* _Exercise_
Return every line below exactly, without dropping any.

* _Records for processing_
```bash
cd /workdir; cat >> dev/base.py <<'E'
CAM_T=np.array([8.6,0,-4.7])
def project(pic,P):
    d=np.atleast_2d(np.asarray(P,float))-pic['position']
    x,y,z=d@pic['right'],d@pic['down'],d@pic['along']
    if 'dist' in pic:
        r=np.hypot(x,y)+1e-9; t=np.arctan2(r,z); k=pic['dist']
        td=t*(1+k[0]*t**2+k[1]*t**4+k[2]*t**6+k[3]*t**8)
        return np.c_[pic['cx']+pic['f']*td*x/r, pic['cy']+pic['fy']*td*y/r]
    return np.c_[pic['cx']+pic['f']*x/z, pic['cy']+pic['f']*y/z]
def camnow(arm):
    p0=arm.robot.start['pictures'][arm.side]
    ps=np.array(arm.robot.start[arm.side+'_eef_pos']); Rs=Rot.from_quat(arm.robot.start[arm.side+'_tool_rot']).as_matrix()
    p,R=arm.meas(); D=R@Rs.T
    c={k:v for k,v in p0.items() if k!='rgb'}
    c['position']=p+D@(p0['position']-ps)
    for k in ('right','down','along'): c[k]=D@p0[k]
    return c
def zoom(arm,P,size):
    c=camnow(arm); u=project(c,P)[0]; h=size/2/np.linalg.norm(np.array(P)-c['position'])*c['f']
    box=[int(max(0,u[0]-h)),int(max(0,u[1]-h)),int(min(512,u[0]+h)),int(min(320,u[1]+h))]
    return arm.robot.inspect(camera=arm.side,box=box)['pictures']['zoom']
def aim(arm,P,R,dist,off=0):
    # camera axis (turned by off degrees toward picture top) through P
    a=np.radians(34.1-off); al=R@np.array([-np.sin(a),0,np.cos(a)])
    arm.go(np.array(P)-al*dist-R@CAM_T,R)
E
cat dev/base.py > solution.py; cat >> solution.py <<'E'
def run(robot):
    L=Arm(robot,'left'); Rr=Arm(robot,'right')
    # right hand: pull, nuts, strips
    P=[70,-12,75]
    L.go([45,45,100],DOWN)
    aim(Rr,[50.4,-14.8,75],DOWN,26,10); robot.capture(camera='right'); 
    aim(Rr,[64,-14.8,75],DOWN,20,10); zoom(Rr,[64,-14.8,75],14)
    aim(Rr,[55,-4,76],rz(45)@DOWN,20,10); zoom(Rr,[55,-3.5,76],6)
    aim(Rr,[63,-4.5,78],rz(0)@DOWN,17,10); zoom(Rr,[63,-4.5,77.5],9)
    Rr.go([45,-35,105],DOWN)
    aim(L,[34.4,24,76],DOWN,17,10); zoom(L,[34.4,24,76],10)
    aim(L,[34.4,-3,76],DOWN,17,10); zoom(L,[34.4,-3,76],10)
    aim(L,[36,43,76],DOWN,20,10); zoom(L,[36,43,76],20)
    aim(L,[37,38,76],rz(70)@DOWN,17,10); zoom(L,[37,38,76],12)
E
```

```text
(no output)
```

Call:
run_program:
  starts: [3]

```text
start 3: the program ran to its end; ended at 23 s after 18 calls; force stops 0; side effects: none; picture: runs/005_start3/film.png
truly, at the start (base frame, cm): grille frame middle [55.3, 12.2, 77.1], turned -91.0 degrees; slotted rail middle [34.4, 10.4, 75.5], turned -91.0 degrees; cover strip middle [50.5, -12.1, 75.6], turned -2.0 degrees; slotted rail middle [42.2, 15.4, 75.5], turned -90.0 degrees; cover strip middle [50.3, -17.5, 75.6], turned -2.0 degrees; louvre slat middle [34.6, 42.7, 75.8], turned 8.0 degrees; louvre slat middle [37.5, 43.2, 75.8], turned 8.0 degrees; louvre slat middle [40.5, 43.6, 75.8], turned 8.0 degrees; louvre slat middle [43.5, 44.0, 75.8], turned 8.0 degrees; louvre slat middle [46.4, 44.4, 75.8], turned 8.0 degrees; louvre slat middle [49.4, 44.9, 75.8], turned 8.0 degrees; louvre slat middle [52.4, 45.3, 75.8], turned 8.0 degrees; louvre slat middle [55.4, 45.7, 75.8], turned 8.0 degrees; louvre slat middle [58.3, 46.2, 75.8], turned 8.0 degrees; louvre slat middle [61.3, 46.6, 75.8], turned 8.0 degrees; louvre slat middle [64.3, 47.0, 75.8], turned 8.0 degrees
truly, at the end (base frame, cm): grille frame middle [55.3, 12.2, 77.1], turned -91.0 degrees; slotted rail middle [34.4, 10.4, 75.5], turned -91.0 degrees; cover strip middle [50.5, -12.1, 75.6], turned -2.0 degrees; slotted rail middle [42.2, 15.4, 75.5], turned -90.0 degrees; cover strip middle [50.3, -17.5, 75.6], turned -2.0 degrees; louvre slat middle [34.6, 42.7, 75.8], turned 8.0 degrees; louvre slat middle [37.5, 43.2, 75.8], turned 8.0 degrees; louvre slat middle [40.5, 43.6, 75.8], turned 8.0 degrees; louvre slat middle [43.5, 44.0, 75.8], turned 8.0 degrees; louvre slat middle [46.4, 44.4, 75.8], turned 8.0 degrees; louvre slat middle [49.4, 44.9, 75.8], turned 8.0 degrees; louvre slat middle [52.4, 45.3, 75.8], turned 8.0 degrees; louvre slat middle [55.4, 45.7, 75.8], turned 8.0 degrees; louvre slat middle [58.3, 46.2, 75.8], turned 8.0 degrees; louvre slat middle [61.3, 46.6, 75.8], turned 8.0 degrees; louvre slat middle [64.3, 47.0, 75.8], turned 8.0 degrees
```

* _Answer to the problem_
```bash
cd /workdir; cat >> dev/base.py <<'E'
CAM_T=np.array([8.6,0,-4.7])
def project(pic,P):
    d=np.atleast_2d(np.asarray(P,float))-pic['position']
    x,y,z=d@pic['right'],d@pic['down'],d@pic['along']
    if 'dist' in pic:
        r=np.hypot(x,y)+1e-9; t=np.arctan2(r,z); k=pic['dist']
        td=t*(1+k[0]*t**2+k[1]*t**4+k[2]*t**6+k[3]*t**8)
        return np.c_[pic['cx']+pic['f']*td*x/r, pic['cy']+pic['fy']*td*y/r]
    return np.c_[pic['cx']+pic['f']*x/z, pic['cy']+pic['f']*y/z]
def camnow(arm):
    p0=arm.robot.start['pictures'][arm.side]
    ps=np.array(arm.robot.start[arm.side+'_eef_pos']); Rs=Rot.from_quat(arm.robot.start[arm.side+'_tool_rot']).as_matrix()
    p,R=arm.meas(); D=R@Rs.T
    c={k:v for k,v in p0.items() if k!='rgb'}
    c['position']=p+D@(p0['position']-ps)
    for k in ('right','down','along'): c[k]=D@p0[k]
    return c
def zoom(arm,P,size):
    c=camnow(arm); u=project(c,P)[0]; h=size/2/np.linalg.norm(np.array(P)-c['position'])*c['f']
    box=[int(max(0,u[0]-h)),int(max(0,u[1]-h)),int(min(512,u[0]+h)),int(min(320,u[1]+h))]
    return arm.robot.inspect(camera=arm.side,box=box)['pictures']['zoom']
def aim(arm,P,R,dist,off=0):
    # camera axis (turned by off degrees toward picture top) through P
    a=np.radians(34.1-off); al=R@np.array([-np.sin(a),0,np.cos(a)])
    arm.go(np.array(P)-al*dist-R@CAM_T,R)
E
cat dev/base.py > solution.py; cat >> solution.py <<'E'
def run(robot):
    L=Arm(robot,'left'); Rr=Arm(robot,'right')
    # right hand: pull, nuts, strips
    P=[70,-12,75]
    L.go([45,45,100],DOWN)
    aim(Rr,[50.4,-14.8,75],DOWN,26,10); robot.capture(camera='right'); 
    aim(Rr,[64,-14.8,75],DOWN,20,10); zoom(Rr,[64,-14.8,75],14)
    aim(Rr,[55,-4,76],rz(45)@DOWN,20,10); zoom(Rr,[55,-3.5,76],6)
    aim(Rr,[63,-4.5,78],rz(0)@DOWN,17,10); zoom(Rr,[63,-4.5,77.5],9)
    Rr.go([45,-35,105],DOWN)
    aim(L,[34.4,24,76],DOWN,17,10); zoom(L,[34.4,24,76],10)
    aim(L,[34.4,-3,76],DOWN,17,10); zoom(L,[34.4,-3,76],10)
    aim(L,[36,43,76],DOWN,20,10); zoom(L,[36,43,76],20)
    aim(L,[37,38,76],rz(70)@DOWN,17,10); zoom(L,[37,38,76],12)
E
```

```text
(no output)
```

Call:
run_program:
  starts: [3]

```text
start 3: the program ran to its end; ended at 23 s after 18 calls; force stops 0; side effects: none; picture: runs/005_start3/film.png
truly, at the start (base frame, cm): grille frame middle [55.3, 12.2, 77.1], turned -91.0 degrees; slotted rail middle [34.4, 10.4, 75.5], turned -91.0 degrees; cover strip middle [50.5, -12.1, 75.6], turned -2.0 degrees; slotted rail middle [42.2, 15.4, 75.5], turned -90.0 degrees; cover strip middle [50.3, -17.5, 75.6], turned -2.0 degrees; louvre slat middle [34.6, 42.7, 75.8], turned 8.0 degrees; louvre slat middle [37.5, 43.2, 75.8], turned 8.0 degrees; louvre slat middle [40.5, 43.6, 75.8], turned 8.0 degrees; louvre slat middle [43.5, 44.0, 75.8], turned 8.0 degrees; louvre slat middle [46.4, 44.4, 75.8], turned 8.0 degrees; louvre slat middle [49.4, 44.9, 75.8], turned 8.0 degrees; louvre slat middle [52.4, 45.3, 75.8], turned 8.0 degrees; louvre slat middle [55.4, 45.7, 75.8], turned 8.0 degrees; louvre slat middle [58.3, 46.2, 75.8], turned 8.0 degrees; louvre slat middle [61.3, 46.6, 75.8], turned 8.0 degrees; louvre slat middle [64.3, 47.0, 75.8], turned 8.0 degrees
truly, at the end (base frame, cm): grille frame middle [55.3, 12.2, 77.1], turned -91.0 degrees; slotted rail middle [34.4, 10.4, 75.5], turned -91.0 degrees; cover strip middle [50.5, -12.1, 75.6], turned -2.0 degrees; slotted rail middle [42.2, 15.4, 75.5], turned -90.0 degrees; cover strip middle [50.3, -17.5, 75.6], turned -2.0 degrees; louvre slat middle [34.6, 42.7, 75.8], turned 8.0 degrees; louvre slat middle [37.5, 43.2, 75.8], turned 8.0 degrees; louvre slat middle [40.5, 43.6, 75.8], turned 8.0 degrees; louvre slat middle [43.5, 44.0, 75.8], turned 8.0 degrees; louvre slat middle [46.4, 44.4, 75.8], turned 8.0 degrees; louvre slat middle [49.4, 44.9, 75.8], turned 8.0 degrees; louvre slat middle [52.4, 45.3, 75.8], turned 8.0 degrees; louvre slat middle [55.4, 45.7, 75.8], turned 8.0 degrees; louvre slat middle [58.3, 46.2, 75.8], turned 8.0 degrees; louvre slat middle [61.3, 46.6, 75.8], turned 8.0 degrees; louvre slat middle [64.3, 47.0, 75.8], turned 8.0 degrees
```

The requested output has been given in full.